Benson began the transition of the Bliss collection of Pre-Columbian objects by cataloging the items which were still housed at the National Gallery. She then worked closely with Dumbarton Oaks director John Thacher to decide the best way to display them in the newly designed modernist Pre-Columbian Pavilion. Consisting entirely of glass-walled round rooms, Benson recalled touring the new space and remarking to Thacher: "It's a beautiful building. How do you put anything in it?" Together with Thacher and James Mayo, a staff member at the Smithsonian, Benson devised a series of plexiglass cases that would display the objects as though they were floating in mid-air. In addition to her work stewarding the Pre-Columbian object collection, Benson was also a key figure in the establishment of a Pre-Columbian scholarly program of studies at Dumbarton Oaks. She invited Yale anthropology professor Michael Coe to give a public lecture which was subsequently published and became the inaugural volume in the series Dumbarton Oaks Studies in Pre-Columbian Art and Archaeology.
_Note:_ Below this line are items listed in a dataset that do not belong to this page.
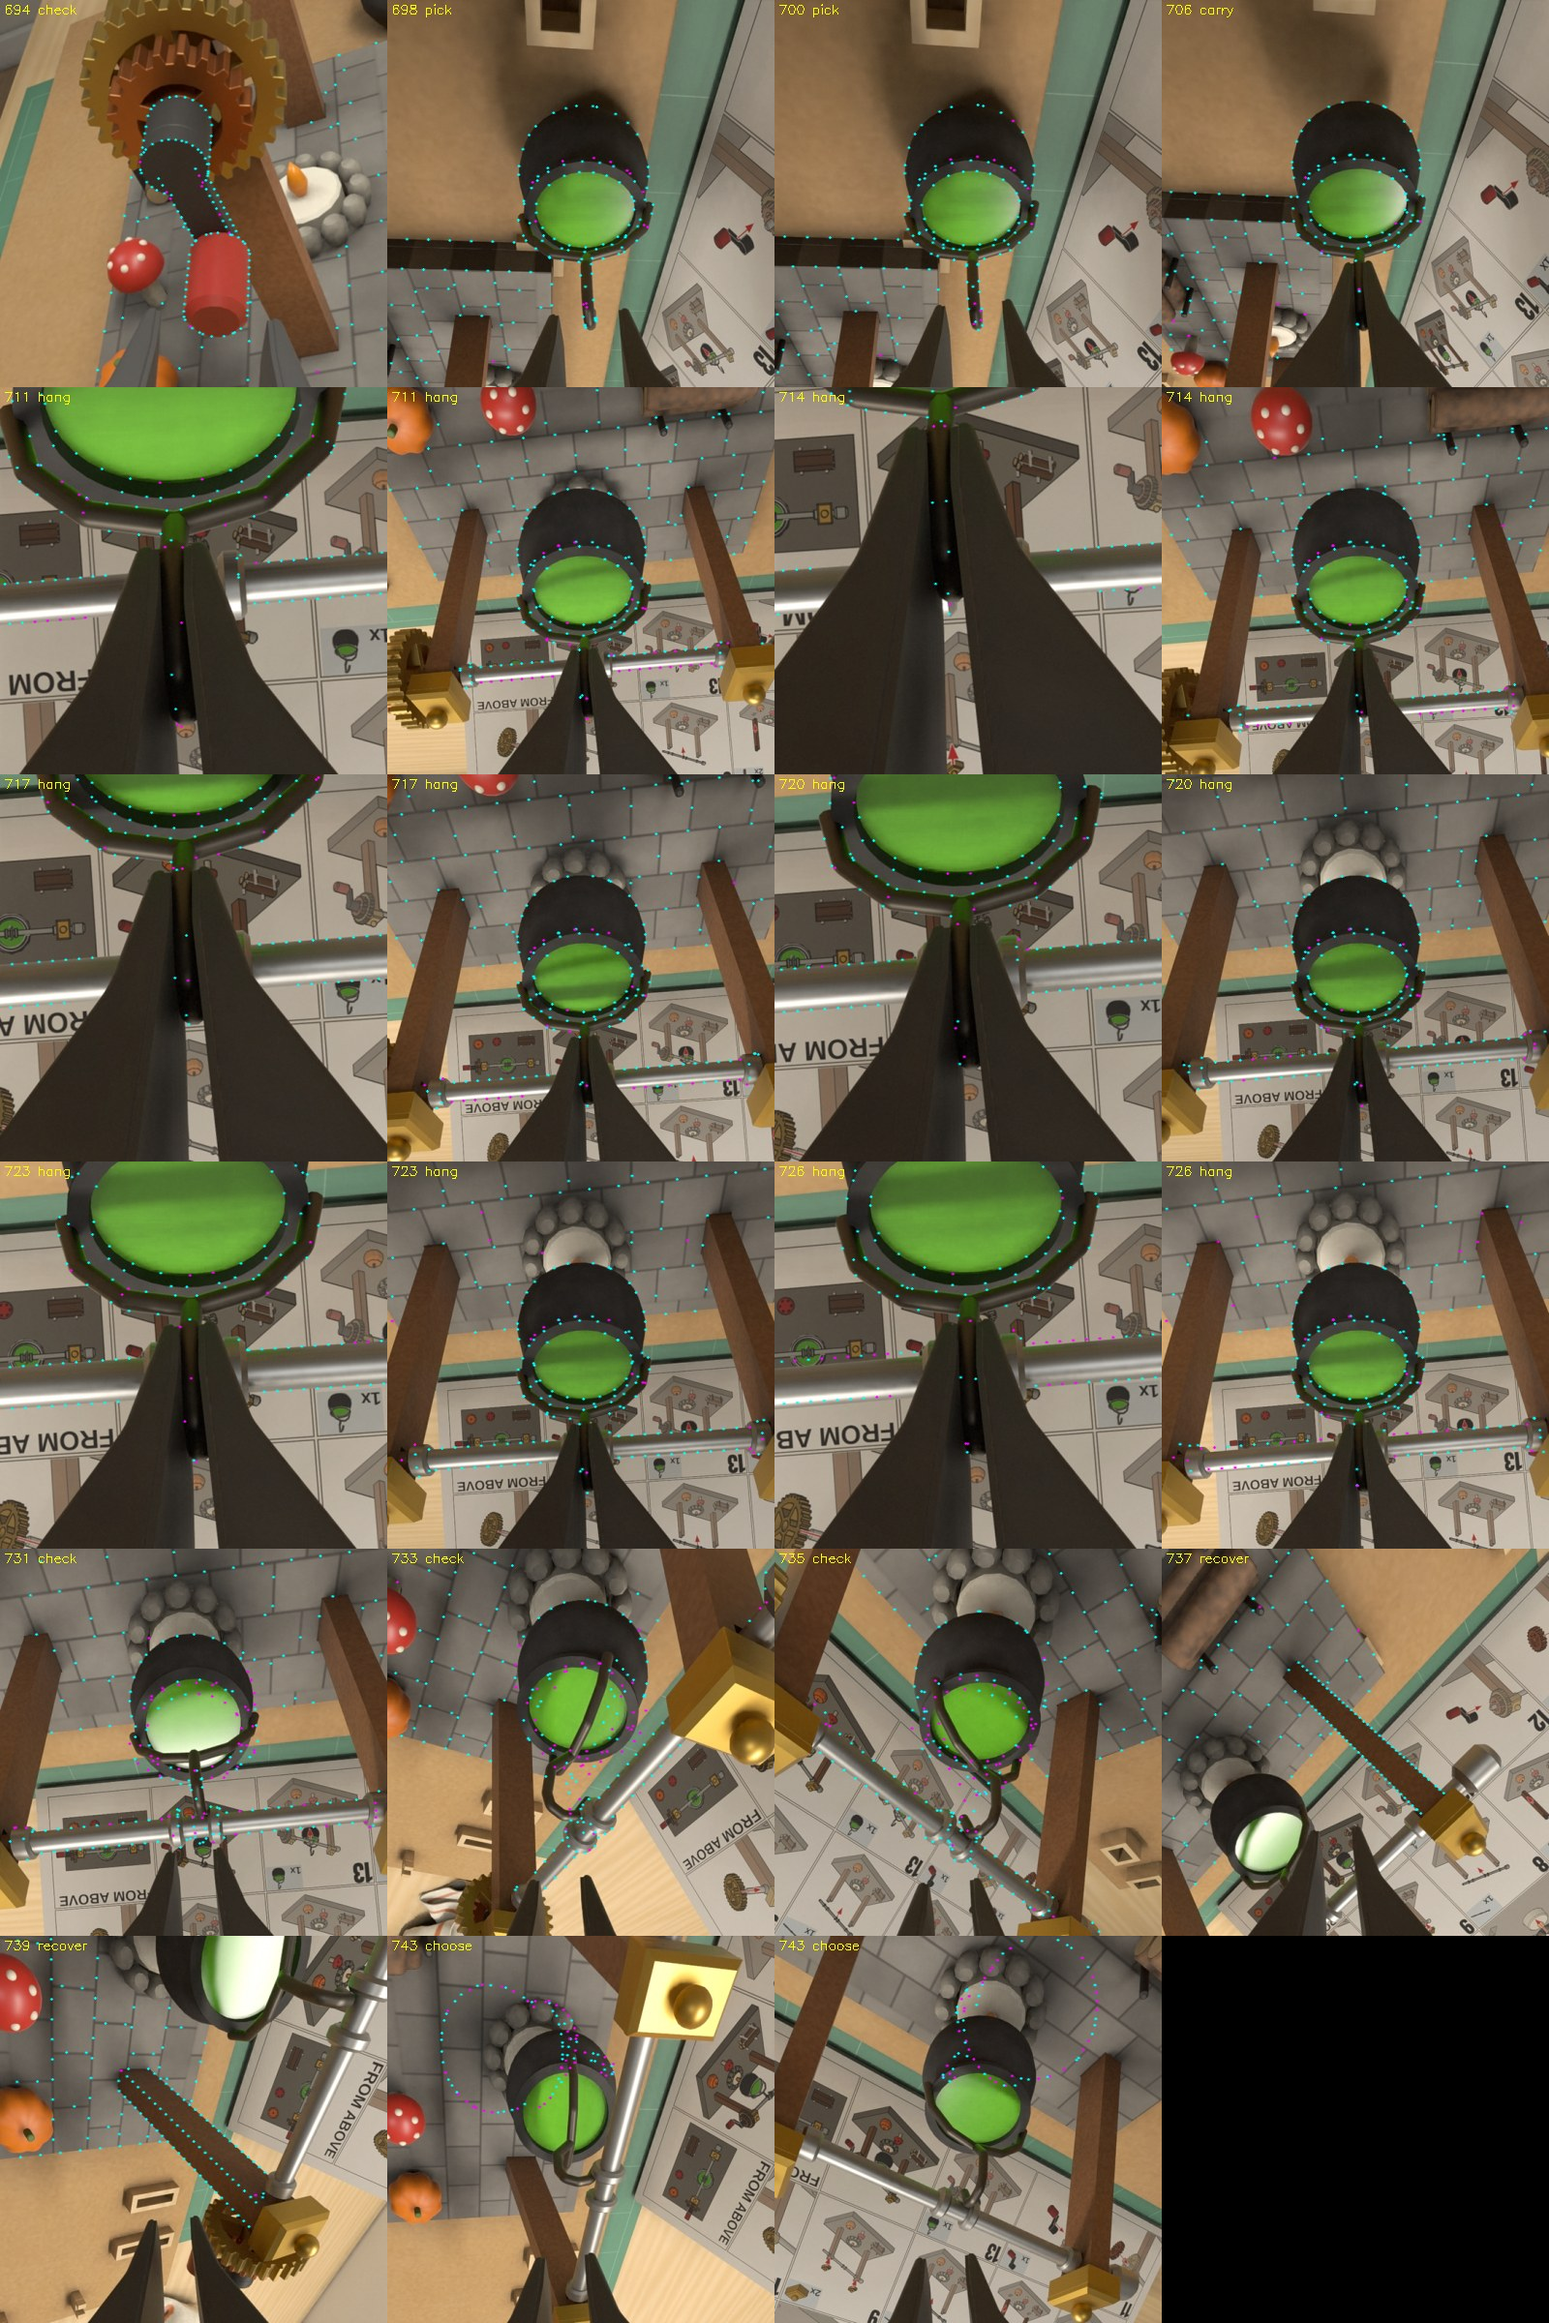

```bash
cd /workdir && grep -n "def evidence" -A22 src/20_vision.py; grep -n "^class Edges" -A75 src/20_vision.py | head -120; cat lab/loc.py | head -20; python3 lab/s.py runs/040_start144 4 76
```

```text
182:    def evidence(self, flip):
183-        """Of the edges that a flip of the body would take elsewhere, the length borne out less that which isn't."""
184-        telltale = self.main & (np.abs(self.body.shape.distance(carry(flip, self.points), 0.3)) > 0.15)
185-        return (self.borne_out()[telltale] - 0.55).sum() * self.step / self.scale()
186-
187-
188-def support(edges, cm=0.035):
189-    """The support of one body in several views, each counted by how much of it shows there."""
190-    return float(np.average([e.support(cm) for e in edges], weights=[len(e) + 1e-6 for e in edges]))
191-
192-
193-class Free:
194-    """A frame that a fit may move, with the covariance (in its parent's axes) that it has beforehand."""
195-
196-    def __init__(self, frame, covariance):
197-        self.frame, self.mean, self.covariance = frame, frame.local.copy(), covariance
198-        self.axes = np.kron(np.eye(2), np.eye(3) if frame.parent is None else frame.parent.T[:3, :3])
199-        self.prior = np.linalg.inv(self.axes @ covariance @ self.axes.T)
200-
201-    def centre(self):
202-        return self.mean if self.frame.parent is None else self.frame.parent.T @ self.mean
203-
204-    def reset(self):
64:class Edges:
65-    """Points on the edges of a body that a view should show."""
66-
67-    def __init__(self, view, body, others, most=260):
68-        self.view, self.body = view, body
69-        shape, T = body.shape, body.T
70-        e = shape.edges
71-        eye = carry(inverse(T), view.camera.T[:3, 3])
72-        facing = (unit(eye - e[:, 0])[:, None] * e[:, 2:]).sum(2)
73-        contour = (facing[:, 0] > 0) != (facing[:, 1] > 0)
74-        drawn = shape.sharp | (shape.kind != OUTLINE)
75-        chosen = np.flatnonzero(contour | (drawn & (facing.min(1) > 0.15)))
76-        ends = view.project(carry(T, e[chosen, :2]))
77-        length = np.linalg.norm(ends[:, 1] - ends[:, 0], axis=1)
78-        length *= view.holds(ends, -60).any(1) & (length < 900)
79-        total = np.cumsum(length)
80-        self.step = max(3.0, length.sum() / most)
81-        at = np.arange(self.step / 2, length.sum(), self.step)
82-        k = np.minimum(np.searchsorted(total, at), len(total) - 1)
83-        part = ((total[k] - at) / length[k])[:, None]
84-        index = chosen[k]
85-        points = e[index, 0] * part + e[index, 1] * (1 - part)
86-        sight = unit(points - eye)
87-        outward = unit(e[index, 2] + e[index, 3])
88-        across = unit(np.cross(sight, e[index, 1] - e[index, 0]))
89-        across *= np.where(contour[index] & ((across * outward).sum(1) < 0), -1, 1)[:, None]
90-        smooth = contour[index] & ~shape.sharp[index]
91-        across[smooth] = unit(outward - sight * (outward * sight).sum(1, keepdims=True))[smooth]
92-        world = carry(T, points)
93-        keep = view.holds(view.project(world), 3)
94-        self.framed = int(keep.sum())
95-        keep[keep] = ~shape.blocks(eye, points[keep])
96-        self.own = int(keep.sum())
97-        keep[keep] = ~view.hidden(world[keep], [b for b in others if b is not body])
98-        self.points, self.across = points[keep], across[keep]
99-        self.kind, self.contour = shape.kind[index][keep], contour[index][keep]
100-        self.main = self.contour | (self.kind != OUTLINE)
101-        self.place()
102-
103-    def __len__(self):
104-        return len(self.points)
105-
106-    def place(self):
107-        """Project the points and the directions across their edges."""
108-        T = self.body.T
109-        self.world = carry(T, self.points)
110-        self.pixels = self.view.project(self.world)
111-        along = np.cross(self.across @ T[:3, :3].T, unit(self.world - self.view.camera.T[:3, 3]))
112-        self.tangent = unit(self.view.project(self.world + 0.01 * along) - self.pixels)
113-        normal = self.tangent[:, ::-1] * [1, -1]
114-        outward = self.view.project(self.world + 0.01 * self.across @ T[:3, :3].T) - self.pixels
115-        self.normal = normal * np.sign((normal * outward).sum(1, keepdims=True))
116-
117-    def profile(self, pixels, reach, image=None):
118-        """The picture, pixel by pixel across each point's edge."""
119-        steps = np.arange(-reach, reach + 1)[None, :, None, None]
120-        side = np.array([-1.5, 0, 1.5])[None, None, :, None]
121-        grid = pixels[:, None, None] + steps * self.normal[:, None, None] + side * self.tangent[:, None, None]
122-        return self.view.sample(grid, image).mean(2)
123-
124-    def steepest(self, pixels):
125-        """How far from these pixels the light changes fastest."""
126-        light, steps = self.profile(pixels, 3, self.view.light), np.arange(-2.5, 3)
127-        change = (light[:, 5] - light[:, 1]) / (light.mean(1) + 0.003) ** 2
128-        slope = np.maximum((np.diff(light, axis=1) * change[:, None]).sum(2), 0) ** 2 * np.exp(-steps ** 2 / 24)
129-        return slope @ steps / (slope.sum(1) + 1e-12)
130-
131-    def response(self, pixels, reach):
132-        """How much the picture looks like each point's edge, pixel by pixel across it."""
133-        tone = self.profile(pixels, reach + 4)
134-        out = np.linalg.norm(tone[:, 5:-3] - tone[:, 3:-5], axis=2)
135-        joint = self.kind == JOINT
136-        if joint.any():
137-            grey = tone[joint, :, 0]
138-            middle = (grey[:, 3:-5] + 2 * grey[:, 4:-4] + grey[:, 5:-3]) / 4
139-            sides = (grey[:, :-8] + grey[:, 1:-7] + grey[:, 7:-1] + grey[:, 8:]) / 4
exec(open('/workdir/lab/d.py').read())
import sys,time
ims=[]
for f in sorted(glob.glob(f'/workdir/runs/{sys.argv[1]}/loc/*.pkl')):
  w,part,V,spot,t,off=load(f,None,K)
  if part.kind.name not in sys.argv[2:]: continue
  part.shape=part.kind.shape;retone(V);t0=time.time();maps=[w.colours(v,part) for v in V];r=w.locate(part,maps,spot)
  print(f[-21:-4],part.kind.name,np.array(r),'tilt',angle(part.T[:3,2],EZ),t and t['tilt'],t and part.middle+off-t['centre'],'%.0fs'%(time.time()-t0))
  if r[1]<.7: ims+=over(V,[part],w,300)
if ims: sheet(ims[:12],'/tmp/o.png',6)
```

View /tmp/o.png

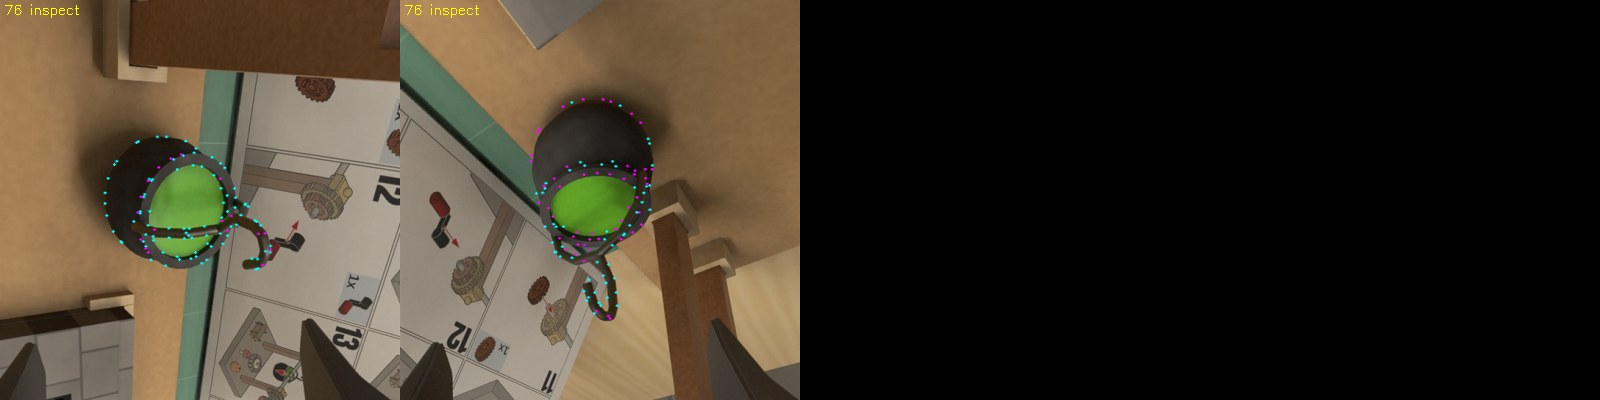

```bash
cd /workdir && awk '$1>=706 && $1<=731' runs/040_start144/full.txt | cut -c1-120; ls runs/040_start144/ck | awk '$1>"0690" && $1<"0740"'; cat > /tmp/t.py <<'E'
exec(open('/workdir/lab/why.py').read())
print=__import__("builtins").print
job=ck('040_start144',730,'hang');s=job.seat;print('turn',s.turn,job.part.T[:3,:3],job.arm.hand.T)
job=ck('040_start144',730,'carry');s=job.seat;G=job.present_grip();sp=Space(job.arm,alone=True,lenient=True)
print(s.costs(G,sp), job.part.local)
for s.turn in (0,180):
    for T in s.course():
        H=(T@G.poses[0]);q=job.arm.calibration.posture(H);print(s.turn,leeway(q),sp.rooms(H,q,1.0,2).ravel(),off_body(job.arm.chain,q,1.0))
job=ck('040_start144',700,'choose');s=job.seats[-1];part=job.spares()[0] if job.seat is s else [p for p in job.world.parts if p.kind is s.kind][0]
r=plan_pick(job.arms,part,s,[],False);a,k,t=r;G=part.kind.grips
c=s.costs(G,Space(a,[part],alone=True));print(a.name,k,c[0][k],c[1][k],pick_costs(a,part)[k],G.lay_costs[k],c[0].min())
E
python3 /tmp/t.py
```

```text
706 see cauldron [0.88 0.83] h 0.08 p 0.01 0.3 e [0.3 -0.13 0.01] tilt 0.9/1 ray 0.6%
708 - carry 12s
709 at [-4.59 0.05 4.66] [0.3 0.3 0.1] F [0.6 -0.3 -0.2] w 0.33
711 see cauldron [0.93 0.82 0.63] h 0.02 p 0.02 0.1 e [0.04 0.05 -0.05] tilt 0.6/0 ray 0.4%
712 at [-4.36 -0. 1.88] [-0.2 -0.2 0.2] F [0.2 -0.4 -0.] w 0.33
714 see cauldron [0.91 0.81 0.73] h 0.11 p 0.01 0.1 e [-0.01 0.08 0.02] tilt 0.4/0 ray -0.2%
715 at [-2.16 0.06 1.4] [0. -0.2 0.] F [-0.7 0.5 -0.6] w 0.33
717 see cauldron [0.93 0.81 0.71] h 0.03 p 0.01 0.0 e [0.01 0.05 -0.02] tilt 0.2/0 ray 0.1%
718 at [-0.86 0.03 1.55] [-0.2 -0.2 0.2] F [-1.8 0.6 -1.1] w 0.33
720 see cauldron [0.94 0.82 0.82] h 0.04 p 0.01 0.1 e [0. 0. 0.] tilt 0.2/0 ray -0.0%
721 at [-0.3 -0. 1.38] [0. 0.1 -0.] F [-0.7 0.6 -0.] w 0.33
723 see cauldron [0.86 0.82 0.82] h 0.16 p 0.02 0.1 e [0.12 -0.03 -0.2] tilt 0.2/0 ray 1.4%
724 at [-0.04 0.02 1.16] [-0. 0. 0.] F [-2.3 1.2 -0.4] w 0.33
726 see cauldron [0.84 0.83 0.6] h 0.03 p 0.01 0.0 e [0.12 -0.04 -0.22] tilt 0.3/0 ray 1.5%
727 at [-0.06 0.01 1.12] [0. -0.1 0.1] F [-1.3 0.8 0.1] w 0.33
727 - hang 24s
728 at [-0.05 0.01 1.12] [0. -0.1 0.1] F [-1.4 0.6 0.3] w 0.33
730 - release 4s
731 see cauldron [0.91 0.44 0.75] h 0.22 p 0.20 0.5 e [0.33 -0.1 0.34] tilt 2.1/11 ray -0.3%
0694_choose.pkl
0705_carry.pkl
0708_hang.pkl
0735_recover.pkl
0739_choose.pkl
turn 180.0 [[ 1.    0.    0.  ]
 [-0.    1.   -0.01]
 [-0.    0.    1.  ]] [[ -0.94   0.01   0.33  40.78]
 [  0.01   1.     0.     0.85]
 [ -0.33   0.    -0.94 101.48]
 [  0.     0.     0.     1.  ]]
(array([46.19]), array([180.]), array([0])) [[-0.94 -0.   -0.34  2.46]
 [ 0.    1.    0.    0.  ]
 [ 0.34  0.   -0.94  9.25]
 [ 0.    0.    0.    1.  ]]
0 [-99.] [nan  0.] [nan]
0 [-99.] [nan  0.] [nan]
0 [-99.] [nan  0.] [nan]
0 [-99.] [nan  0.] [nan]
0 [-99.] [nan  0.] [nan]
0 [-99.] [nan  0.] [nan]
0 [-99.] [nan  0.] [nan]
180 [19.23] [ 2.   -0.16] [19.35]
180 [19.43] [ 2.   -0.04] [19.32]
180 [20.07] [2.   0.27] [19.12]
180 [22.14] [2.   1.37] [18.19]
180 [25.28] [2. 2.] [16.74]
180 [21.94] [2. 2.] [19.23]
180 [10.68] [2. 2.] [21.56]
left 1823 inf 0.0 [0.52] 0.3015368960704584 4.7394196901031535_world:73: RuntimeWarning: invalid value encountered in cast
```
She initiated the first Pre-Columbian Studies Symposium in 1967 on the subject of the Olmec, and served as organizer for 12 symposia in total through the 60s and 70s on topics ranging from writing systems to ritual sacrifice to metallurgy.

== Publications ==
Betty Benson published and edited many works over the course of her life, ranging from poetry to mysteries to scholarly publications, continuing to publish until she was well into her eighties. She wrote a series of mystery stories set in Maine which were published in Ellery Queen's Mystery Magazine and Alfred Hitchcock's Mystery Magazine. She did most of her mystery writing at a vacation home which she purchased in the 1960s in Sunset, Maine, and used the pseudonym Augusta Hancock as a nod to the state's capital. In the field of Pre-Columbian studies she wrote dozens of articles and several books on subjects such as the Bliss collection of Pre-Columbian art, animal themes in Andean and Mesoamerican iconography, and the Moche, an Andean culture of the 2nd-8th centuries CE. Her book The Mochica: A Culture of Peru was the first full-length monograph to be dedicated to the Moche.